For me .

This post is for me and for any one else who is worried that the world has gone mad.

The lilies smell incredible and have withstood lashing rain and hail.

The view is dawn this morning.

Flaming June

This month has roared by. The start was so beautiful it took my breath away .

Not my garden!

Peonies and sweet peas, rose gardens laden with perfume and delphiniums the colours of Greek seas.

Mornings absolutely crammed with astounding moths and then such heat that we had to close the shutters and imagine there was no outside and read scratchy novels inside.

Then the storms cleared the polluted air and we cracked open the windows again. Suddenly the lawn was fissured and brown, the peonies were long gone and the roses were fried, but the everlasting Sweetpea explosively scrambling over everything. The red currants and gooseberries were ripe to falling and the little fig tree, I was sure had died, put out green leaves.

The month isn’t over . The rain has revived so much, and June flames on !

Story of the night

One of the reasons I like moths are their names. The names are redolent of Victorian parsonages , where I imagine bewhiskered vicars pouring over newly caught specimens and allowing themselves a rare flight of fancy, as they coin a name for their new find.

The practice still continues. A recently named moth is a type of rustic moth is called Clancy’s Rustic after Mr Clancy, who first identified it in Britain . I caught this moth in my light trap in France last year and was impressed by the gold outline of the diagnostic kidney mark on its wing.
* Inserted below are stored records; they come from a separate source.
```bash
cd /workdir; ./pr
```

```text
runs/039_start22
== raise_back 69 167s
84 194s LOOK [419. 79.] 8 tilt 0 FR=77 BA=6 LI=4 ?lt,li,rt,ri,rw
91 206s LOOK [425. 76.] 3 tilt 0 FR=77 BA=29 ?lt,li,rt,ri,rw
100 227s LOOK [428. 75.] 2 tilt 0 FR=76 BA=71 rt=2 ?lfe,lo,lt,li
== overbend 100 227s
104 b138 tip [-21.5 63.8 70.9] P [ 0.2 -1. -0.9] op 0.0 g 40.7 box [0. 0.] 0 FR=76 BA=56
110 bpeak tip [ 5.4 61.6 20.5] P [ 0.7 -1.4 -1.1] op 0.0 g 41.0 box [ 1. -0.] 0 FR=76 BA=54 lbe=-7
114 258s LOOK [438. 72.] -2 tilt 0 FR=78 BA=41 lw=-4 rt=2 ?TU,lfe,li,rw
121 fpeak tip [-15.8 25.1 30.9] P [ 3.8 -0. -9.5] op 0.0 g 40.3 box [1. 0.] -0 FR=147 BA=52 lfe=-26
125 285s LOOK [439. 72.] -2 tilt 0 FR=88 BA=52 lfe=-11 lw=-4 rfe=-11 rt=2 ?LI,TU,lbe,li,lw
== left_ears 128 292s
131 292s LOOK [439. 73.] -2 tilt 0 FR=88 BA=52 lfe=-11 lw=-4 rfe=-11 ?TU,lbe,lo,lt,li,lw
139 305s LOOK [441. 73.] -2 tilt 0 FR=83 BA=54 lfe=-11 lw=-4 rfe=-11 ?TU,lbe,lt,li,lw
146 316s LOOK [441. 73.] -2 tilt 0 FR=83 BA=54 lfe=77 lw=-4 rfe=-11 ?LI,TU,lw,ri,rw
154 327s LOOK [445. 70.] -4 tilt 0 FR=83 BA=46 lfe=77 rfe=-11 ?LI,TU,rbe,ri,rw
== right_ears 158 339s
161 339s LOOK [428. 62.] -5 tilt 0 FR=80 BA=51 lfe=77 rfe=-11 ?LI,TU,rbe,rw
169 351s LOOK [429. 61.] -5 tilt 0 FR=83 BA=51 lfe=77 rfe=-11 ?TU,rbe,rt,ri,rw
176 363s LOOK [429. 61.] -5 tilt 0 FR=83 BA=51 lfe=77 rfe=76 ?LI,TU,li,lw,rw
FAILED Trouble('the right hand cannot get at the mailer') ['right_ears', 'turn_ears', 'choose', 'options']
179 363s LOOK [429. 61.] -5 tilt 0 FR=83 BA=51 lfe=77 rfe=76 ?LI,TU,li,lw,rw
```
Other moths also have wonderfully distinctive names. My current favourites are the Uncertain and the Red- necked footman. The pinky freckled moth is rather romantically called the Maiden’s Blush and the flashy spotted moth is a Scarlet Tiger. There is a dark Grey Dagger, an Old Lady , a Gypsy Moth, an Elephant Hawk moth and a Silver Cloud, to name but a few.

It is too hot to go out today so I think I will concoct a story involving an old lady with a grey dagger who fools the red necked footman into allowing the uncertain, blushing maiden to meet the scarlet tiger, before disappearing on a silver cloud pursued by a random elephant riding a huge hawk.

I think that I might have been out in the sun too much – roll on the night!

No Mow May – retrospective.

I stopped mowing my lawn as soon as I had one.

We once rented part of a very old bake house that belonged to Garsington Manor in Oxfordshire. We were responsible for a dank patch of grass next to the village pond. In the first no mow spring, early purple orchids came up.

We moved to Wales and eventually put down a deposit on a bungalow on the edge of a venerable town. Masses of ox- eye daisies came up along with red campion and dandelions . We were not yet brave enough to let them all grow, but soon learnt that you could mow paths through your “meadow” and this semblance of order kept the neighbours happy.

In the tropical countries in which we subsequently lived, lawns were rare and generally composed of tough mat grasses that had never been meadowlands, but not cutting the grass still allowed bigger ant hills to flourish and ant loving birds to feed.

In France we bought a flat slab of lawn surrounded by low maintenance evergreens and chicken wire. Our cat was deeply unimpressed, as there was no where to hide and absolutely no life to hunt. We agreed with him and took to diligent neglect or re-wilding, as it is more fashionably called.

Birch trees, ash, dogwood, spindle and wild privet self seeded and in a corner we let them all grow. In the grass; hawks bit, eye bright, ladies smock, bugle, daisies and dandelions, sedges and plantains, fox and cubs, primroses and cowslips, teasels, evening primroses and mulleins appeared in their seasons. We collected local wild seeds and threw them in for good measure. The ox eye daisies and the hay rattle never took, like wise the foxgloves, but then it all depends of what type of soil you have and when you eventually do cut the grass.

If you never cut the grass, then bushes and finally trees will take over. We allowed this happen in a part of the garden and now that part is full of nesting birds and mice and hedgehogs. The cats now have so many places to hunt, sun and to hide that they are happy to stay safe in our garden away from the traffic and the thundering computer driven tractors.

There is no down side to not mowing your lawn. You have more time to enjoy your garden, the garden is infinitely quieter and the difference to the amount of life that will live with you in your garden, is absolutely staggering .

No Mow May, No Mow June and a bit of mowing if you don’t want a forest glade. What could be easier!???

Hart’s Tongue

These beautiful ferns stay green all through the darkest months of winter and when they make new leaves in the spring, the slowly uncurling fronds look like the soft tongue of a female deer – a hart.

I decided that the world had gone to hell in a hand basket when I saw a venerable old pub in the Cotswolds had changed its sign from that of a deer, to that of a cheesy looking gold heart and of course the spelling of the name was changed from the Golden Hart to the Golden Heart.

I have since realised that there are other things more worthy of getting angry about in the world and so I enjoy watching the ferns unfurl in the late spring and imagining that a real deer might even lick the rain from their glossy surface.